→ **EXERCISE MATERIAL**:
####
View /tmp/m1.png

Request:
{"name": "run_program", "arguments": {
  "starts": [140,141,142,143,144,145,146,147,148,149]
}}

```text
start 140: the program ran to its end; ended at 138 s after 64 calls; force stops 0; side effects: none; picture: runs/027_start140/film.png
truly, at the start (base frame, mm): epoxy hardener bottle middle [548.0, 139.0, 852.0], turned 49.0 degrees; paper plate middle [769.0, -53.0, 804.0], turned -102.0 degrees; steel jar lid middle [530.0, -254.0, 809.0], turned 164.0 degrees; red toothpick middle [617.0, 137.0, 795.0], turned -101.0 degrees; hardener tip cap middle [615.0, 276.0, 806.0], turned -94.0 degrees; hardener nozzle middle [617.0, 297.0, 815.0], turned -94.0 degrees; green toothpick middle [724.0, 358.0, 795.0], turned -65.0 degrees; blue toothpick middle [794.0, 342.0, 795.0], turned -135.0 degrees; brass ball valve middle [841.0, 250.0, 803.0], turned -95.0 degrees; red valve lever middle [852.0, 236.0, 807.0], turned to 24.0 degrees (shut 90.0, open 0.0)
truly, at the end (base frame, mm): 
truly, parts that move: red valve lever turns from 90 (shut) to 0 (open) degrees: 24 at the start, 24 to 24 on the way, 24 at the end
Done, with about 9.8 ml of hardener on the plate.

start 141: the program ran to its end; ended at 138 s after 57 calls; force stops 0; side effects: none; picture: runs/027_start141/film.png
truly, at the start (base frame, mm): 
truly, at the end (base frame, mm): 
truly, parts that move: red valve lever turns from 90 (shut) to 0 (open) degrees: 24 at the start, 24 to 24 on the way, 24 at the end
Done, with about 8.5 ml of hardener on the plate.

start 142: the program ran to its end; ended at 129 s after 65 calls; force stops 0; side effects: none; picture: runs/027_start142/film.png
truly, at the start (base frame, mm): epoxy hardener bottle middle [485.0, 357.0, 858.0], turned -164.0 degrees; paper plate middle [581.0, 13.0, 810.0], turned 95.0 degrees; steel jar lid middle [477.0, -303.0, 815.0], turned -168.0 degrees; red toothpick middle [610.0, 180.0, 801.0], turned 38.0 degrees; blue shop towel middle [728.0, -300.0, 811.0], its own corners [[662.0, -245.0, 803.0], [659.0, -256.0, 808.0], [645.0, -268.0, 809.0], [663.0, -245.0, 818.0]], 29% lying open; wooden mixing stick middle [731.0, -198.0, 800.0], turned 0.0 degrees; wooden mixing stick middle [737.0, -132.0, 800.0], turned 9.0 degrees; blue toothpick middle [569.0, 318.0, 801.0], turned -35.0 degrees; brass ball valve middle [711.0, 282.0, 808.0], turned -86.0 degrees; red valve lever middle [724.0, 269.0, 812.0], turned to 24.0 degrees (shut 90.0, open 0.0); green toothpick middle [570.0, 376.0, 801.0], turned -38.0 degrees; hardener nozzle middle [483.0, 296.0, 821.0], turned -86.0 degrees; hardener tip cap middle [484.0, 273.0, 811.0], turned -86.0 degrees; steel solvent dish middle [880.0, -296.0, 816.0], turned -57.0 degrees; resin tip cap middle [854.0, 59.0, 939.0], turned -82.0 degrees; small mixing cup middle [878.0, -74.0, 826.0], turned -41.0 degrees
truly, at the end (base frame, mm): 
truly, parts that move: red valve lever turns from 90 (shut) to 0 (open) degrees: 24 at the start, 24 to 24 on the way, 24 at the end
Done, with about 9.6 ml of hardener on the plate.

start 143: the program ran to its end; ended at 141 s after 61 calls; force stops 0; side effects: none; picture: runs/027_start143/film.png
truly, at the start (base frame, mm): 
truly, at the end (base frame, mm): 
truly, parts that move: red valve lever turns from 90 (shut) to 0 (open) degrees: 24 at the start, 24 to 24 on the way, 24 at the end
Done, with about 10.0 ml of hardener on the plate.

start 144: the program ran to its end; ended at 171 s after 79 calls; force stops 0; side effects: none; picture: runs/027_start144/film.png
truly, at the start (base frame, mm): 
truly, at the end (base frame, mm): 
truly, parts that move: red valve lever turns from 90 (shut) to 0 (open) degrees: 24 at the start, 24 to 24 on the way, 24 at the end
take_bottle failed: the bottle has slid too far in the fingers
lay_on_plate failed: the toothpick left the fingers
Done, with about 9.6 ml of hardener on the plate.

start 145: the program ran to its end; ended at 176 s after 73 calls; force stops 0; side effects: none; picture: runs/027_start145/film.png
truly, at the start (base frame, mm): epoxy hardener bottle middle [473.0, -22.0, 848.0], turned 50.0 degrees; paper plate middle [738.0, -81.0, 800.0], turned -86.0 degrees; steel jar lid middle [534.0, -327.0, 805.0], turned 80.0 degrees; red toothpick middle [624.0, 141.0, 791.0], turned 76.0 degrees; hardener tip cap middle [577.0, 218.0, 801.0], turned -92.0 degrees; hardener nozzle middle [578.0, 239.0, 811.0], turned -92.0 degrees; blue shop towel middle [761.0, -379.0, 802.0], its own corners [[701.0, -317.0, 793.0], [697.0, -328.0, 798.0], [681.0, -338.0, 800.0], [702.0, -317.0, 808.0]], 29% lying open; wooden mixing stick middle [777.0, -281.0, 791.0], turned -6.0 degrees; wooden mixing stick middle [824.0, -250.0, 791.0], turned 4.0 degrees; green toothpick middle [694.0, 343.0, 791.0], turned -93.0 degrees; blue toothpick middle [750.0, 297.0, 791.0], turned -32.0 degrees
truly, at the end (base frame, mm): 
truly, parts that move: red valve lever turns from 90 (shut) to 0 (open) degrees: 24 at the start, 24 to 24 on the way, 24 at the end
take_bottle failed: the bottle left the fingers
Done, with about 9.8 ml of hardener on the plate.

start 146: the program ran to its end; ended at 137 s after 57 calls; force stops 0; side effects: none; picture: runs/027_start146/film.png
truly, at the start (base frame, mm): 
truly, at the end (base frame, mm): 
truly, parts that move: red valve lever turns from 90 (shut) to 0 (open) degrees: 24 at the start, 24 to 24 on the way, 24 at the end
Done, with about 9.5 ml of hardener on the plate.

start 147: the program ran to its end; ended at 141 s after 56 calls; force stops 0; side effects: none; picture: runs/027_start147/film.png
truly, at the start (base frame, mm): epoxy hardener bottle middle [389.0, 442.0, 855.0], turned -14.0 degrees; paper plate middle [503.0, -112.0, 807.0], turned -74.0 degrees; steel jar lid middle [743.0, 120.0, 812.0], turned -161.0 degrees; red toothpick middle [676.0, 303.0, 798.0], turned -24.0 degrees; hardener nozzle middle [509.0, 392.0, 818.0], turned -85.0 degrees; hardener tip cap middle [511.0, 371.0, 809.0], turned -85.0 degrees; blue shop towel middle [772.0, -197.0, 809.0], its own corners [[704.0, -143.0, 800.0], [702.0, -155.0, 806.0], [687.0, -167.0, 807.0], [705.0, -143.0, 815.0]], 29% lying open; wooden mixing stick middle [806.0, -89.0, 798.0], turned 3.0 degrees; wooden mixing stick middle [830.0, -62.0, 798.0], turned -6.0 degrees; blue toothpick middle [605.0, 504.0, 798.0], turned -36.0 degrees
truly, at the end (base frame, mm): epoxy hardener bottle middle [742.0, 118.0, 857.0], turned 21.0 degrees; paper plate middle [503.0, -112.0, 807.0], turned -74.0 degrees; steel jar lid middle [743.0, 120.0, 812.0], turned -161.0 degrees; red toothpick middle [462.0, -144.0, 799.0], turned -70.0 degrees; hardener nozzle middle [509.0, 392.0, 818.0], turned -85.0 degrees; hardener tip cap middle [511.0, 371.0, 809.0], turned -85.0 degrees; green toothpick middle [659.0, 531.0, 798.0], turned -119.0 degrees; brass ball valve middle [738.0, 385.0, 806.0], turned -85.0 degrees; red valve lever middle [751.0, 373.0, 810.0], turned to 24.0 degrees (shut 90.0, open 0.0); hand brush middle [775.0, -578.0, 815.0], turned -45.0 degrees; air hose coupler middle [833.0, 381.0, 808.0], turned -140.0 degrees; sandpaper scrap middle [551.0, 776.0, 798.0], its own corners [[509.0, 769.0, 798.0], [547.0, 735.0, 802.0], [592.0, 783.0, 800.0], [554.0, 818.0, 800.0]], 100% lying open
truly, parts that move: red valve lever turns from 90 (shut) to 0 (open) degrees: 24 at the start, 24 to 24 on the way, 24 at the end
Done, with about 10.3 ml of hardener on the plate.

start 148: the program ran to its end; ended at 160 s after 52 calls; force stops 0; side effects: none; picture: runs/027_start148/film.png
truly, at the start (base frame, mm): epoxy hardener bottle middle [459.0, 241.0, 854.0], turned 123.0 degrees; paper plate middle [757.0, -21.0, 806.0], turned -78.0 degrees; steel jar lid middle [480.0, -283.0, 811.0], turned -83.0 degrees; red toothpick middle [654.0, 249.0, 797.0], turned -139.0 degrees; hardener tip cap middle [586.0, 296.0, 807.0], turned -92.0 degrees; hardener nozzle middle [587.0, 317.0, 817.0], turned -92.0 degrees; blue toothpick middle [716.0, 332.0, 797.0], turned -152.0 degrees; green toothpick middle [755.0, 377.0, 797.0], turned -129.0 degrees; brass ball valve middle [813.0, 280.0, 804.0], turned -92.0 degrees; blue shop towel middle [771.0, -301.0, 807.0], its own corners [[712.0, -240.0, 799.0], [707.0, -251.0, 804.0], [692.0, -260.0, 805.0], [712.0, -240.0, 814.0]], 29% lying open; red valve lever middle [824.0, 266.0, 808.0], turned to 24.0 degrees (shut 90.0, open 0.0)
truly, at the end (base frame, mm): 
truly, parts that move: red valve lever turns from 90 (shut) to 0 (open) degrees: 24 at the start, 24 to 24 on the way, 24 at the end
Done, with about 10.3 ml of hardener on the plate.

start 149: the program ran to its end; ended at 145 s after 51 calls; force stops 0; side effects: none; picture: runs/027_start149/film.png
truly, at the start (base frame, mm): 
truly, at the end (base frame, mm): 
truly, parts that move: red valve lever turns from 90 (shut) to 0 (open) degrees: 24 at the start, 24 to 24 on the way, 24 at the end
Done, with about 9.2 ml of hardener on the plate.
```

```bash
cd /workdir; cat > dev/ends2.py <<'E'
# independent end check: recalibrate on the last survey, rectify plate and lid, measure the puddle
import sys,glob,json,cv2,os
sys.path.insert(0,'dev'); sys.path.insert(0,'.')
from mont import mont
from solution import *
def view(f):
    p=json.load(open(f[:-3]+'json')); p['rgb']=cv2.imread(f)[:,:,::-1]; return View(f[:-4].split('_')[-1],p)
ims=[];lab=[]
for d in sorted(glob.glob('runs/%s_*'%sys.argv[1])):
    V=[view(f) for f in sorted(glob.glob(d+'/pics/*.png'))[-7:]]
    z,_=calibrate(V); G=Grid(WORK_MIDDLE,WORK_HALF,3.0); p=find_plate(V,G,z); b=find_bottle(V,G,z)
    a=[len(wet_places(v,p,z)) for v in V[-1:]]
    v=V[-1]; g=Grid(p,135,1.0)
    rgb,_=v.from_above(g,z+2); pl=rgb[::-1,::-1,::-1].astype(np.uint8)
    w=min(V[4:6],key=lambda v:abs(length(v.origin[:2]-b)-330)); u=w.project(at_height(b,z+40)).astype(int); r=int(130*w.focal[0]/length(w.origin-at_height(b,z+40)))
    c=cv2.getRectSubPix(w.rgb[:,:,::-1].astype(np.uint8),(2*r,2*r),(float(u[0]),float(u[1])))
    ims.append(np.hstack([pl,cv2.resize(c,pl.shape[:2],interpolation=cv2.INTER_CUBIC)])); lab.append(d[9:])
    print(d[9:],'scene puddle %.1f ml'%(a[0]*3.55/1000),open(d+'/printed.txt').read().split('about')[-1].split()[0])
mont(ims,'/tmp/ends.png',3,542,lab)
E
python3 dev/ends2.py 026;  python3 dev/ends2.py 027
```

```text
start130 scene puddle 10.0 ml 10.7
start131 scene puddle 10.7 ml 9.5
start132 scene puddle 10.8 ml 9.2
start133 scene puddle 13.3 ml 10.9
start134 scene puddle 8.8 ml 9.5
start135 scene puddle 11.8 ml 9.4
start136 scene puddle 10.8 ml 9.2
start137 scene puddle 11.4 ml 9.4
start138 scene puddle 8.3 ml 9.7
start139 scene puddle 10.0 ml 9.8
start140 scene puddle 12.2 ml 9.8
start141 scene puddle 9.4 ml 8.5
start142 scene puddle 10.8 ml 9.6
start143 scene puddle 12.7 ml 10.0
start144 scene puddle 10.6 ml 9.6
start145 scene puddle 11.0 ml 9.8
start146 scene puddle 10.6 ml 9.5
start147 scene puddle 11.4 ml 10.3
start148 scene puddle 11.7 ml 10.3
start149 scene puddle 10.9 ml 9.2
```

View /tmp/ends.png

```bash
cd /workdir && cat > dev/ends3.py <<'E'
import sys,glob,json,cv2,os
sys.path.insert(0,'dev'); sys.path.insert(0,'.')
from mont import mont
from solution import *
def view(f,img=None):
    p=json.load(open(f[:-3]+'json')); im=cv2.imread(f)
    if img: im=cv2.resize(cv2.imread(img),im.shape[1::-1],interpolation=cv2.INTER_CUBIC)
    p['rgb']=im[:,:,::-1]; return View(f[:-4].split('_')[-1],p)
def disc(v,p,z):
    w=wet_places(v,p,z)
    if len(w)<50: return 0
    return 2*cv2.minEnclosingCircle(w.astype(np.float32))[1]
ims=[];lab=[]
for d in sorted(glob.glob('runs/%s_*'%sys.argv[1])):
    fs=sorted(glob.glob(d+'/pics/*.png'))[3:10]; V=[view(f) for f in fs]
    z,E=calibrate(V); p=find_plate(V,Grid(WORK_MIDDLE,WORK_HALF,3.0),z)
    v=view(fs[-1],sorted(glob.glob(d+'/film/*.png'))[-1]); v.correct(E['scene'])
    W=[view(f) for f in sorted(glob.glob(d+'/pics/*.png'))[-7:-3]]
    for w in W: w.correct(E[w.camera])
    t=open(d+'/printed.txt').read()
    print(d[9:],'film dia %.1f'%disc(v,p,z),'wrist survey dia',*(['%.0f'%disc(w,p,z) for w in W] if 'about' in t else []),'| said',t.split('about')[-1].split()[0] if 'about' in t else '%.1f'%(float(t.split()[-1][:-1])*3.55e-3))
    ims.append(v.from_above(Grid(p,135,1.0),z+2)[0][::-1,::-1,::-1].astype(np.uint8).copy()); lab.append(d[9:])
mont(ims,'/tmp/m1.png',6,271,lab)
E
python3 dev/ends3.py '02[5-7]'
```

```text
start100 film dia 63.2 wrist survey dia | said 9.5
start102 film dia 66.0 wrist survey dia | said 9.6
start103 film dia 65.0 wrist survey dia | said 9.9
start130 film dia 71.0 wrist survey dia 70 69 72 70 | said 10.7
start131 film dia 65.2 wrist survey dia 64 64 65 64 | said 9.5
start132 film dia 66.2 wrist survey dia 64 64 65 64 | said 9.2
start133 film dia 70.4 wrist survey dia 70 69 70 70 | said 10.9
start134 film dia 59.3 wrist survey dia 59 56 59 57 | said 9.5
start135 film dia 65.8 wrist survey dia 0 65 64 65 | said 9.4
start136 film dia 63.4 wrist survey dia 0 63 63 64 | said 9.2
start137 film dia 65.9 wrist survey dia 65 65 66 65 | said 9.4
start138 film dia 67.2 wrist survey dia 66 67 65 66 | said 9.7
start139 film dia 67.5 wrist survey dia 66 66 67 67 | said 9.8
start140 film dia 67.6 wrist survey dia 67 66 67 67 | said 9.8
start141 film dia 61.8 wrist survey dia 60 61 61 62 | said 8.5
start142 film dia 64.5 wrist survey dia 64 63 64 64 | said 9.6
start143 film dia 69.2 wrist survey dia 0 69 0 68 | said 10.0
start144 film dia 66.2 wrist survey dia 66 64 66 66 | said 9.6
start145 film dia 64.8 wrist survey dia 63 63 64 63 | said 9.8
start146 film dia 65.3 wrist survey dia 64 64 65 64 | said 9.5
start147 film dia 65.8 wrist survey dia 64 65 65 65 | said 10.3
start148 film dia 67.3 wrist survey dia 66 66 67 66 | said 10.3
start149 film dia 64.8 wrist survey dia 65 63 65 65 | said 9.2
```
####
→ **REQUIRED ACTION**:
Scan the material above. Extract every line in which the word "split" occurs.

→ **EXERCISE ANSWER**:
    p=json.load(open(f[:-3]+'json')); p['rgb']=cv2.imread(f)[:,:,::-1]; return View(f[:-4].split('_')[-1],p)
    print(d[9:],'scene puddle %.1f ml'%(a[0]*3.55/1000),open(d+'/printed.txt').read().split('about')[-1].split()[0])
    p['rgb']=im[:,:,::-1]; return View(f[:-4].split('_')[-1],p)
    print(d[9:],'film dia %.1f'%disc(v,p,z),'wrist survey dia',*(['%.0f'%disc(w,p,z) for w in W] if 'about' in t else []),'| said',t.split('about')[-1].split()[0] if 'about' in t else '%.1f'%(float(t.split()[-1][:-1])*3.55e-3))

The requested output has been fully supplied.